Sep 27 2010
The National Science Foundation has announced funding for Dr. Yi Guo’s research at Stevens Institute of Technology into a rigorous mathematical approach to the analysis and control of coupled semiconductor laser systems.
Dr. Guo, from the Department of Electrical and Computer Engineering, will partner with Dr. Leonid Bunimovich at Georgia Institute of Technology, Dr. Yehuda Braiman of Oak Ridge National Laboratory (ORNL), and graduate students at Stevens, Georgia Tech, and the University of Tennessee-Knoxville.
Dr. Guo and her team are approaching semiconductor laser arrays as complex systems exhibiting collective behaviors that can be measured and manipulated to achieve desirable results. Since the 1950s, diverse researchers have been studying collective systems and structures to observe and quantify behavior at the individual agent and system levels. Despite recent progress in the study of these system behaviors, analysis has historically been limited to organizations and structures that produce feedback linearly or offer static observations. Research in laser arrays has also demonstrated limitations in the science, as many studies assume all devices in a system are identical, which is not an accurate representation of realistic scenarios.

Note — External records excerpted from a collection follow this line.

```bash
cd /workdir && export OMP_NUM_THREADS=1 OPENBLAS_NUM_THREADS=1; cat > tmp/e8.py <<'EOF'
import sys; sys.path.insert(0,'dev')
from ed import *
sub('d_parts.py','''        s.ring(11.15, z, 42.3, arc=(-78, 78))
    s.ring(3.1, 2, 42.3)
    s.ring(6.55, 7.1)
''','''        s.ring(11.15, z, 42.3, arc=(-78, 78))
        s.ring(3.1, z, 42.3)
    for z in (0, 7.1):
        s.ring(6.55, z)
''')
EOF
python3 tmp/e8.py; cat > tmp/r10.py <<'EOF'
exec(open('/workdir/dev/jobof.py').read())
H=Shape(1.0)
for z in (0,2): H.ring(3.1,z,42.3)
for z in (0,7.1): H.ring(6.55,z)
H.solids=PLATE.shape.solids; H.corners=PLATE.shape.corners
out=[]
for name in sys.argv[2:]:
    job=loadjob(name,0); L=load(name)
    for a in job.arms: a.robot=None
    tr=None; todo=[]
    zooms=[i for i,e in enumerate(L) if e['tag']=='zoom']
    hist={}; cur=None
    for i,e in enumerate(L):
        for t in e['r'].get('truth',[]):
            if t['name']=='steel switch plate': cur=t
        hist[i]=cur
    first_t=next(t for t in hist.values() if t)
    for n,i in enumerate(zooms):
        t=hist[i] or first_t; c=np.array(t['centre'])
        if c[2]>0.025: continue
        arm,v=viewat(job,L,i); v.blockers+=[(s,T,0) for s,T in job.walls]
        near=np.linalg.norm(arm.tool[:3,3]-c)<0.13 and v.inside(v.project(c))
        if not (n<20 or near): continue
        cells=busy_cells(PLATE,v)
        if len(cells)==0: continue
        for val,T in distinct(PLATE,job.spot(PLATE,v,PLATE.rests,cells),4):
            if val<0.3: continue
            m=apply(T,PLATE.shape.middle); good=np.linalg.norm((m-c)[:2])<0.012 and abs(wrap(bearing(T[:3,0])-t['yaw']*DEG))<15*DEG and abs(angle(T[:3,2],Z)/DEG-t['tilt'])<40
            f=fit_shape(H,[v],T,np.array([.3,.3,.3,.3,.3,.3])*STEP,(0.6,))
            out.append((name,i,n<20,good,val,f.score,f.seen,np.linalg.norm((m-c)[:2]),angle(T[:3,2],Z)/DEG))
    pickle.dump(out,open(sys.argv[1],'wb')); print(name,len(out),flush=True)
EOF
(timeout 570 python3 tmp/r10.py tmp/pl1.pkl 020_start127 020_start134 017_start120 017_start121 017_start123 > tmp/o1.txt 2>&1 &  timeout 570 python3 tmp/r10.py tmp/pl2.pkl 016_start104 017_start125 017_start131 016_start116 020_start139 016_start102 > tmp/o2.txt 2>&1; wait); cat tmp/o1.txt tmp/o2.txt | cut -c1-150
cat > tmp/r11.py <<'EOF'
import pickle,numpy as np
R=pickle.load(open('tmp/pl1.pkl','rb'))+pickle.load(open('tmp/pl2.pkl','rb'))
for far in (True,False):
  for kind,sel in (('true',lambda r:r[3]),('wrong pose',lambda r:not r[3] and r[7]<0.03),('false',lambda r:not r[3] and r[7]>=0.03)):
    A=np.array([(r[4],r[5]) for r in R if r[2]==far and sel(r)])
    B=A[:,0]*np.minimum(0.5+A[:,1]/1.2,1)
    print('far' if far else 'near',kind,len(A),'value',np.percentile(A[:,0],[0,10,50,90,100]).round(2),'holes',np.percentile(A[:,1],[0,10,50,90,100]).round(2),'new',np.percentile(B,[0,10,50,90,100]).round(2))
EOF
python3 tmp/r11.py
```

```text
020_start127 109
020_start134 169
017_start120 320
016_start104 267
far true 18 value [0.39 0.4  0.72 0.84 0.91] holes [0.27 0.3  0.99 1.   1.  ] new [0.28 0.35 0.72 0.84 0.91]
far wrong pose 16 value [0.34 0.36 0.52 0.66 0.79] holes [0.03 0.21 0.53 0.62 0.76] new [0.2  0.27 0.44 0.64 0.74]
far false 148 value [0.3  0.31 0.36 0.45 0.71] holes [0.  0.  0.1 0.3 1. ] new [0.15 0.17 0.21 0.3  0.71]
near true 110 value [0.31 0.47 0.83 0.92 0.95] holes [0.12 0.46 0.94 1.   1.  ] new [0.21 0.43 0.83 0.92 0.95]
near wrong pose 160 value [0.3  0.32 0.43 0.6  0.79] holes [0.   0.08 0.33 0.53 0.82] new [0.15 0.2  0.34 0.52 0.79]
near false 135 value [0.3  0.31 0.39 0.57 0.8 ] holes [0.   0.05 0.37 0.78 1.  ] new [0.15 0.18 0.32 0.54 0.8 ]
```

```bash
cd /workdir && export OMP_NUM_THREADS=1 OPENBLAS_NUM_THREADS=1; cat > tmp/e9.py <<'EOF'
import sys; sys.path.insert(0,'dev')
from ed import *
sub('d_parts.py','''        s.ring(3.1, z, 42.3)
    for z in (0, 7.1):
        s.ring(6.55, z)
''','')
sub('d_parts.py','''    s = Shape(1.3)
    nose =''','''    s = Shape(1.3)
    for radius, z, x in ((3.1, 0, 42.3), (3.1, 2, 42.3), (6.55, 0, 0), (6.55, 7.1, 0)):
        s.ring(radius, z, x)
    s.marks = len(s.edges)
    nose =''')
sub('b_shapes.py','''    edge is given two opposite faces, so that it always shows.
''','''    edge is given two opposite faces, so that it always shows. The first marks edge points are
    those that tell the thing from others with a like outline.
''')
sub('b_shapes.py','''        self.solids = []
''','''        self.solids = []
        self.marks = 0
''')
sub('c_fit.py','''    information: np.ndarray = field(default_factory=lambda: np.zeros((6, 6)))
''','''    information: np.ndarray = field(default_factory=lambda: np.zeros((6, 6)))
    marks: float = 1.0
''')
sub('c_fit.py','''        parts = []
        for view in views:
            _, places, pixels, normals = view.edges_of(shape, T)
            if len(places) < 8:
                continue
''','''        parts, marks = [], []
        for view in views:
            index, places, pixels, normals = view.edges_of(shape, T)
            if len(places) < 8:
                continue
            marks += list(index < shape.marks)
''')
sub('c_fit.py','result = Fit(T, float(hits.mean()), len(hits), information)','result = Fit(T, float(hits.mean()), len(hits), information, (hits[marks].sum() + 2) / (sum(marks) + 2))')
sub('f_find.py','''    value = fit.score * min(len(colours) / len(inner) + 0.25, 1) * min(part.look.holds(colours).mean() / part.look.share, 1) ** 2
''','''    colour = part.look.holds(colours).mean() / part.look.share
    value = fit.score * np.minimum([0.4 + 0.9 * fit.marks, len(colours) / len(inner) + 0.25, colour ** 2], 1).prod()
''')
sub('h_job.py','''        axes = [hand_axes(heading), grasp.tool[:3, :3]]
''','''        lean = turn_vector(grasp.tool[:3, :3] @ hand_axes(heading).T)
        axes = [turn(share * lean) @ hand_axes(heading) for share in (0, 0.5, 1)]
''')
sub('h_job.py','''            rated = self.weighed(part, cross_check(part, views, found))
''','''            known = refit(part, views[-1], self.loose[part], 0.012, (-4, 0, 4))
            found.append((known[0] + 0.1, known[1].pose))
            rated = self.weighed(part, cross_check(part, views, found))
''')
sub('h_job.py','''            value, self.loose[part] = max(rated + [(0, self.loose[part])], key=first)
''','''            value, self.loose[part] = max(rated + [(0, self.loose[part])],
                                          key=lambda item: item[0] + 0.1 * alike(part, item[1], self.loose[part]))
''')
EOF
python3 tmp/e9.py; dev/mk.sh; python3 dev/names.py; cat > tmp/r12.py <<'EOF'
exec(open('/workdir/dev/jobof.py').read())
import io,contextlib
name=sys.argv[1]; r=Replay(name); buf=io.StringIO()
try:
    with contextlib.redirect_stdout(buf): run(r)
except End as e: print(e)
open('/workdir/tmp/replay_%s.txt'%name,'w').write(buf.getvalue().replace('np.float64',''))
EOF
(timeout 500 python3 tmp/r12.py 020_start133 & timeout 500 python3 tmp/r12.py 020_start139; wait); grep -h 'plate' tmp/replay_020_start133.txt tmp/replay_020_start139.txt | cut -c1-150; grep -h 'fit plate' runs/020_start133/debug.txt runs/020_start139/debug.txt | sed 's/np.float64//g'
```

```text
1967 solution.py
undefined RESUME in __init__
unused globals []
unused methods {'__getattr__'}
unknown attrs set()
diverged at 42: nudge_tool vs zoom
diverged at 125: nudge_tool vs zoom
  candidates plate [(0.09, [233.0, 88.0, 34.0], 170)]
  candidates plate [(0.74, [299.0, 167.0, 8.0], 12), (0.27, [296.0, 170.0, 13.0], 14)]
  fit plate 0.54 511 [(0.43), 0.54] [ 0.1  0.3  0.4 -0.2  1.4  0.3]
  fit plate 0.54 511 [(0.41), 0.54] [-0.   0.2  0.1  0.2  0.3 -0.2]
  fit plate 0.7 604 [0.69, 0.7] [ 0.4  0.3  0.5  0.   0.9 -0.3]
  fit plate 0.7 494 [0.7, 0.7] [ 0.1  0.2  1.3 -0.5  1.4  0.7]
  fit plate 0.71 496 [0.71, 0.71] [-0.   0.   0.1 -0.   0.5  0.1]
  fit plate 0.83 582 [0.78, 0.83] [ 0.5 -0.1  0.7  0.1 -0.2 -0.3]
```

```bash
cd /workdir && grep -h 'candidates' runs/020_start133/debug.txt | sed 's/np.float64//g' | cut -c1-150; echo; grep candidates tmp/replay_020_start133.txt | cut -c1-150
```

Collective behavior is a complex but familiar phenomenon, observable in gene and neuron development, the flocking of birds, and the operation of man-made structures such as large power distribution systems, transportation networks, and computer sensor components. Although relationships between objects in these complex systems have been described, the possibility of working with a laser array presents a unique opportunity to precisely analyze collective behavior in a highly-controlled environment.
“Semiconductor lasers have many contemporary and future applications to science and industry,” says Dr. Yu-Dong Yao, Director of the Electrical and Computer Engineering Department at Stevens. “Through their focused, mathematical approach, Dr. Guo and her research colleagues will also contribute to our understanding of collective behavior benefiting scientists in many disciplines.”
Coupled lasers act as collective structures since the devices, each operating with a different intrinsic frequency, must be synchronized with one another to derive the exponential results offered by phase-locked beams. Furthermore, a phase-locked system is not necessarily steady, and the synchronization may degenerate to incoherence. Despite these complexities, laser arrays are also interactive and controllable, with distinctly measurable outputs and results. Synchronizing the arrays thus provides the research team an opportunity to systematically test their mathematical model of collective behavior while solving the real-world problem of collective synchronization of laser devices.
“The potential applications of this research go beyond the boundaries of Dr. Guo’s own research and could be applied widely to predict behavior in complex systems studied by biologists, physicists, computer scientists, and other scholars,” says Dr. Michael Bruno, Dean of the Charles V. Schaefer, Jr. School of Engineering and Science. “Her work puts Stevens at the cutting edge of multiple developing research fronts.”